赤坂 憲雄
2012年03月26日作成年月日 |
執筆者名 |
研究領域 |
カテゴリー |
媒体(Vol.) |
備考 |
---|---|---|---|---|---|
2012年03月26日 |
赤坂 憲雄 |
都市・コミュニティ |
地域活性化 |
情報誌CEL (Vol.100) |
ページ内にあります文章は抜粋版です。
全文をご覧いただくにはPDFをダウンロードしてください。
-「生きとし生けるもの」への供養と鎮魂-
鹿踊りは、岩手県から宮城県一帯に伝わる民俗芸能の一つだ。獅子にも似た鹿頭を被った踊り手が太鼓を打ち鳴らし、激しく乱舞する。そのさまは勇壮でときに猛々しい。東北を訪れた岡本太郎はこれを見て大いに感銘を受け、その印象をいくつかの文章や写真に残している。
昨年5月末、宮城県の南三陸町を訪ねた時に、東日本大震災の津波で壊滅した水戸部という集落で初老の漁師から興味深い話を聞いた。家をまるごと失ってしまったその方は、被災後しばらくして、大事なものが残っていないか瓦礫のなかを探し歩いたという。そのなかで見つけたのが鹿踊りの太鼓と衣装だった。きれいに洗って仲間たちと一緒に避難所で踊ってみたところ、地元のおばあさんたちが緊張の糸が切れたように涙を流したというのだ。その集落には鹿踊りの供養塔があって、津波にも流されず残っていた。そこには「生きとし生けるものの供養のために踊りを奉納する」と刻まれていると聞いている。
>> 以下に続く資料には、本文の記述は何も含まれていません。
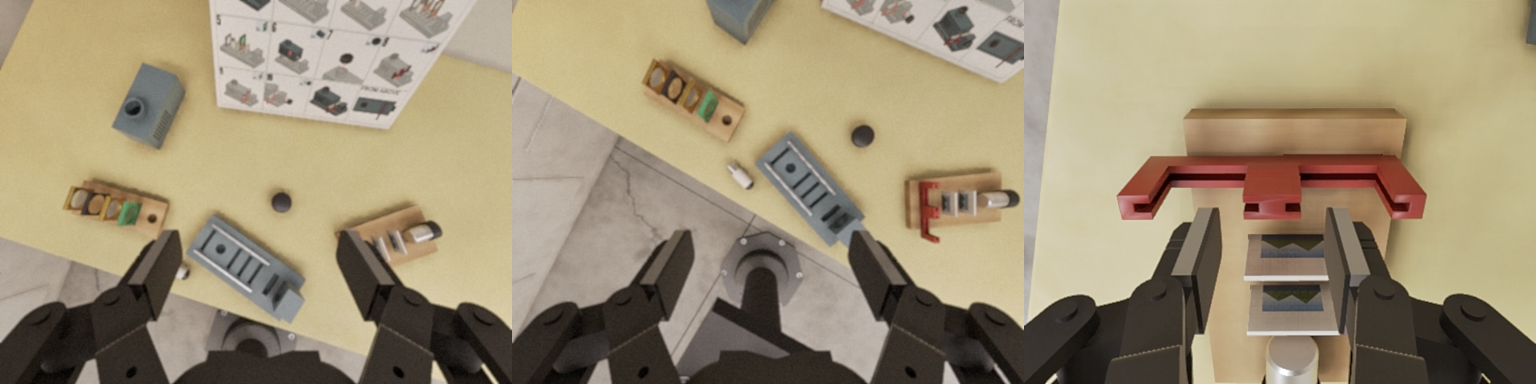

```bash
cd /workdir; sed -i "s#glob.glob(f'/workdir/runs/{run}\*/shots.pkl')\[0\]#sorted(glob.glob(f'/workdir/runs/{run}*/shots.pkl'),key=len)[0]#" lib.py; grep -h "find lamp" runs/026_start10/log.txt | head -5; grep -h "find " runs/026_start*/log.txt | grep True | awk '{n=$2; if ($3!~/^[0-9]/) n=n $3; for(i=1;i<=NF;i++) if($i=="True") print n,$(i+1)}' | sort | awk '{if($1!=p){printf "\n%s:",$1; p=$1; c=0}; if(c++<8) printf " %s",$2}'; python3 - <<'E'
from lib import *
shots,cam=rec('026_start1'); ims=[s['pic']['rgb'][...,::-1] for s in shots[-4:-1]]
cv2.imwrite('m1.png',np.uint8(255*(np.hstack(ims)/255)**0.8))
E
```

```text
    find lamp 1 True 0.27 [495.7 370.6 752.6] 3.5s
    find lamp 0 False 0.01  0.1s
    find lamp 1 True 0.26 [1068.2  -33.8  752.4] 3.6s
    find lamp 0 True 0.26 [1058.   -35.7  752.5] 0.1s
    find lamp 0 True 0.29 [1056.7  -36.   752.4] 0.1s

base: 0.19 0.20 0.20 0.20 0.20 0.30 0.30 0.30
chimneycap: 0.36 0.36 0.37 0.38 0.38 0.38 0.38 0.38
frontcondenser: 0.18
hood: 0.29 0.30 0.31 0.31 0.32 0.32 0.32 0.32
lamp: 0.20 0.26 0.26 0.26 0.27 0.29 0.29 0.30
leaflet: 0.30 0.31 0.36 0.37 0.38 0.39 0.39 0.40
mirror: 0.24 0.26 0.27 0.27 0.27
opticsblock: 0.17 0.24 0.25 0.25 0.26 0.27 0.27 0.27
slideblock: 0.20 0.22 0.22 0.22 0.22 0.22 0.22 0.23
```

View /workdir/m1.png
興味深いことに鹿踊りは、仙台藩、伊達正宗の庶子が宇和島に入封して以来、彼の地にも伝承している。私が7、8年前に伊予地方で見たのは、秋の収穫祭で奉納される「感謝と祝福」の踊りだった。剥製のような鹿頭はどこかやさしげで、踊りは優美で女性的、もっといえば植物的だった。あの男性的で躍動感あふれる踊りがこうも変わってしまうのか、といささか衝撃を受けたものだ。
この違いはどこから来たのだろうか。背景には、厳しい東北の自然風土と深く関わってきた東北人の暮らしがある。先に述べた南三陸町の集落にしても地形的に海と山が近い。そのなかで漁師たちは鹿猟をして、里山を育てる役割も担わなければならなかった。西日本に比べると、生き物の命を奪わなければ生きていけない。それだけ生活のなかで生き物との交渉が濃密で「生きとし生けるもの」すべてへの供養と鎮魂がリアルな行為であった。西日本ではこうした感覚は希薄なのだろう。それが踊りの違いに際立って現れているのだ。
-失われた「祭りの風景」の再編-
このように東北の祭りや民俗芸能には「鎮魂や供養」というテーマが濃密に流れている。ねぶたや竿灯にしても厄災を祓うというテーマがある。宮沢賢治に「原体剣舞連」という岩手の民俗芸能を見て書かれた詩歌があるが、ここに登場する子供たちの勇壮な剣舞も盆供養として行われたものだ。〈3・11〉で多くの町や村がその土地に住む人とともに流されて、大勢が亡くなった。一時は東北の夏祭りは開催が危ぶまれたが、それでも被災地の瓦礫のなかから祭りや民俗芸能が次々復活していった。それだけ人々は祭りに飢えていたし、犠牲者の鎮魂が求められていたのだろう。あるいはもっと根源的には、生き残った人たちが、祭りや民俗芸能がその土地に住む証し、生きていくことへの励ましであることを、無意識に感じていたのかも知れない。いずれにしても東北の人たちは、この震災を経験して、改めて祭りや民俗芸能の力を再発見したのだと思う。